Hast du Lust auf eine kleine Observation? Brauche jemanden mit Fototalent! Zwinker-Smiley.
Jannik hoffte, dass Sophie seine Anfrage nicht missverstand und ihm eine billige Anmache unterstellte. Wenige Sekunden später kam eine Antwort, die alle seine Zweifel beseitigte.
Aber gerne! Bin gerade sowieso ermittlungstechnisch unterwegs! Was bekomme ich als Lohn ...? Herzchen-Smiley.
Jannik schlug das Herz bis zum Hals. Er schrieb zurück: Such es dir aus! Treffen bei mir vorm Haus. Morgen 18 Uhr.
Der Schneefall vor dem Fenster wurde stärker.
Morgen kann ich nicht. Wie wäre es mit heute?
Jannik warf einen Blick auf die Uhrzeit.
Noch besser! Weißt du wo du hin musst? Lupe. Fußspuren.
Du wohnst im Gasthaus am Wald. Finde ich! Tanne. Vollmond. Sterne.
Top! Bis dann!
Bis dann!
Jannik dachte nach. Was hatte Sophie gemeint, als sie sagte, dass sie gerade »sowieso ermittlungstechnisch unterwegs« sei? Hatte wahrscheinlich nichts zu bedeuten. Sophie war bekannt für ihre quirligen Einfälle, die sie nur schwer für sich behalten konnte.
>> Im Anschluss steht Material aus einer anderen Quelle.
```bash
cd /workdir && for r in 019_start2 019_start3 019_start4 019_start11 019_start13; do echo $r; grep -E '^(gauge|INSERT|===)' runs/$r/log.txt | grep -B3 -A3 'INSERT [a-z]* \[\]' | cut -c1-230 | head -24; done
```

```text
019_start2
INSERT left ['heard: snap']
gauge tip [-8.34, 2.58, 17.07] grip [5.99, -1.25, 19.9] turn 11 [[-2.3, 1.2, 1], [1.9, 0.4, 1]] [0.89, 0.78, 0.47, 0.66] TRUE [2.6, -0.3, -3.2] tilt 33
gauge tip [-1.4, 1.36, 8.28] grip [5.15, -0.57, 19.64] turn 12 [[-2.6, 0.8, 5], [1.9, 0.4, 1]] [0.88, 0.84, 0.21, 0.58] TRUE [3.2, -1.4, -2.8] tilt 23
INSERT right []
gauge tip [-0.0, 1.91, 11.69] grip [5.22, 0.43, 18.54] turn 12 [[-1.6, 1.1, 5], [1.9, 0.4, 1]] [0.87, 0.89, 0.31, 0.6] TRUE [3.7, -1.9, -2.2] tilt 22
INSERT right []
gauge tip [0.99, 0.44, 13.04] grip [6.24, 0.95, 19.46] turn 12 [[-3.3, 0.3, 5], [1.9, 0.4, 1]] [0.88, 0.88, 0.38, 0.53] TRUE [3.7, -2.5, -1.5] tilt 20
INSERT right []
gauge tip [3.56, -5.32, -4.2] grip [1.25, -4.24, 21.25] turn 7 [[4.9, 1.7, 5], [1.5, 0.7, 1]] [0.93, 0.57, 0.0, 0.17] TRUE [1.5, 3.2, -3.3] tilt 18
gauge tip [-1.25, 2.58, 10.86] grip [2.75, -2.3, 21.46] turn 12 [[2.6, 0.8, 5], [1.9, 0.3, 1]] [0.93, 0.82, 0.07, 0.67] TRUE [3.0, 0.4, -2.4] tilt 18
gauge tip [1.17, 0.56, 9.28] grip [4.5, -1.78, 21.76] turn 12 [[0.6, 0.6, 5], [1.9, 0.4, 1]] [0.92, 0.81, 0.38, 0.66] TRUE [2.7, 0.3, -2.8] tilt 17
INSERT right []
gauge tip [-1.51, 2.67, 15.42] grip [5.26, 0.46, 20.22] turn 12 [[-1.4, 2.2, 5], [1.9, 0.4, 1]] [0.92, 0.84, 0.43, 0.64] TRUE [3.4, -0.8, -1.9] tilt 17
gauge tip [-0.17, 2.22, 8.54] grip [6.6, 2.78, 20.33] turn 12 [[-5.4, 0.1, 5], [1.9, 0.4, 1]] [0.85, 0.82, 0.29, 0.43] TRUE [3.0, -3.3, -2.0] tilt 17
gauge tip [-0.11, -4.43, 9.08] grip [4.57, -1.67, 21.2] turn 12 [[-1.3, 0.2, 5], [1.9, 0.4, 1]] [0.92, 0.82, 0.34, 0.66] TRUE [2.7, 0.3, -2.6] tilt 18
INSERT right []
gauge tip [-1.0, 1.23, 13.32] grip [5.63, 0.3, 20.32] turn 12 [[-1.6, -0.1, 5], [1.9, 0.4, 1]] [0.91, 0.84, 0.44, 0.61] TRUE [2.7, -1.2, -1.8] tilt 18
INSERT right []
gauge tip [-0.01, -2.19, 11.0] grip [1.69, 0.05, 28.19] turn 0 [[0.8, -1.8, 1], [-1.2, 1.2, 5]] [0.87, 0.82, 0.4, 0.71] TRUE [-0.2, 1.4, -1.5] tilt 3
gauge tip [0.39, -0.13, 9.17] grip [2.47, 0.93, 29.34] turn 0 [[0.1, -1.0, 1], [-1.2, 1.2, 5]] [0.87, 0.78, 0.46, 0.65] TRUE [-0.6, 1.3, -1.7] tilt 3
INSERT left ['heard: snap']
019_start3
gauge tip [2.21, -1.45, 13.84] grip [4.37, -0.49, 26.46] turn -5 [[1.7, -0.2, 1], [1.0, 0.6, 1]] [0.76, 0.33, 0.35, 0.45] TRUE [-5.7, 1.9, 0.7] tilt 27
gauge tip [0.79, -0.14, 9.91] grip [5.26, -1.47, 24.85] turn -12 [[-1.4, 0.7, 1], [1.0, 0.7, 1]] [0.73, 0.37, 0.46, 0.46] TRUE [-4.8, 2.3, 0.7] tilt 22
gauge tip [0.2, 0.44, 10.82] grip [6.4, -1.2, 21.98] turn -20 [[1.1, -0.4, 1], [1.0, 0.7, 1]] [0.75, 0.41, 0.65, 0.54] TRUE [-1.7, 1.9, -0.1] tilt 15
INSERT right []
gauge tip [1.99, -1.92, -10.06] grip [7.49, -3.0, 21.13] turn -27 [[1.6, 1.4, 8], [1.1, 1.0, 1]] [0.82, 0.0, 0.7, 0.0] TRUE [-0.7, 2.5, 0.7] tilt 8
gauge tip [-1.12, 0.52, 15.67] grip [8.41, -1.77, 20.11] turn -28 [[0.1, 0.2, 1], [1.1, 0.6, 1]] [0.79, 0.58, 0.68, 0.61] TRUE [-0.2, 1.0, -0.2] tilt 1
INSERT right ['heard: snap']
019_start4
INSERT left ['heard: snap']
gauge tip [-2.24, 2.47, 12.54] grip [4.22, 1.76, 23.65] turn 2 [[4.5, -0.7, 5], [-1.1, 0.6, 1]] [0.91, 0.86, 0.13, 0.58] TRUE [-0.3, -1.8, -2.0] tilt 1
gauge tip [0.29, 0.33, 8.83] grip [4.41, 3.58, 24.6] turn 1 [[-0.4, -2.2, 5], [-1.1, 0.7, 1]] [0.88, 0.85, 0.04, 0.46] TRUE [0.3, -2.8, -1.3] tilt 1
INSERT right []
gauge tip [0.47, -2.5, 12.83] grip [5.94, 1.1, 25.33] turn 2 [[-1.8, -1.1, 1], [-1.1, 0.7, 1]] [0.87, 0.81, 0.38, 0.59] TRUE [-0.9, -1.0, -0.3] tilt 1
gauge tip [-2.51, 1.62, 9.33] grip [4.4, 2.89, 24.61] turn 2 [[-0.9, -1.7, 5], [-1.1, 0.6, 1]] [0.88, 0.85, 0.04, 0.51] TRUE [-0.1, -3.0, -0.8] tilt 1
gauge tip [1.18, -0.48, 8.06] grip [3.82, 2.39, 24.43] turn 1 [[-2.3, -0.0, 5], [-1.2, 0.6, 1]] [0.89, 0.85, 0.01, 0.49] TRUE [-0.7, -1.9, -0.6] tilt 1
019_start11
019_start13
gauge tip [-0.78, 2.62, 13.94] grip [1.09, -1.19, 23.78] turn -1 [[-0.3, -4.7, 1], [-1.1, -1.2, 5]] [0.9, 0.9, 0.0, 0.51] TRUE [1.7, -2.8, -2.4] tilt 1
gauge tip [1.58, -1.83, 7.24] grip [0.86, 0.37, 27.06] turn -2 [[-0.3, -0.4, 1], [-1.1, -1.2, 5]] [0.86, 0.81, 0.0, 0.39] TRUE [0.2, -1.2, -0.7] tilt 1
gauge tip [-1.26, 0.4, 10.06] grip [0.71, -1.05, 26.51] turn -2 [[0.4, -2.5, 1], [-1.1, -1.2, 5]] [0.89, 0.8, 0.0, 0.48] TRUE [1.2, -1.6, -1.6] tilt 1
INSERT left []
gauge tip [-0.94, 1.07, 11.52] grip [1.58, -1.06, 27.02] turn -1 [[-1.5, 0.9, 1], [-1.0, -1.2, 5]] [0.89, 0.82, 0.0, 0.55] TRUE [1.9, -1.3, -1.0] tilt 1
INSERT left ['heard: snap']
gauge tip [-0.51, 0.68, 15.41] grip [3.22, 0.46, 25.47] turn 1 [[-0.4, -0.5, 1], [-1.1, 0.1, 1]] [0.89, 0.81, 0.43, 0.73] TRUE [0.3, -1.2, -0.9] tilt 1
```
Er und sie eng beieinander im Versteck lauernd, darauf wartend, dass sich bei den Skatmännern etwas Interessantes tat, das malte Jannik sich in den schönsten Farben aus, während er in seinem Kleiderschrank nach Klamotten suchte, die ihn bei seiner Überwachungsaktion bestmöglich tarnten.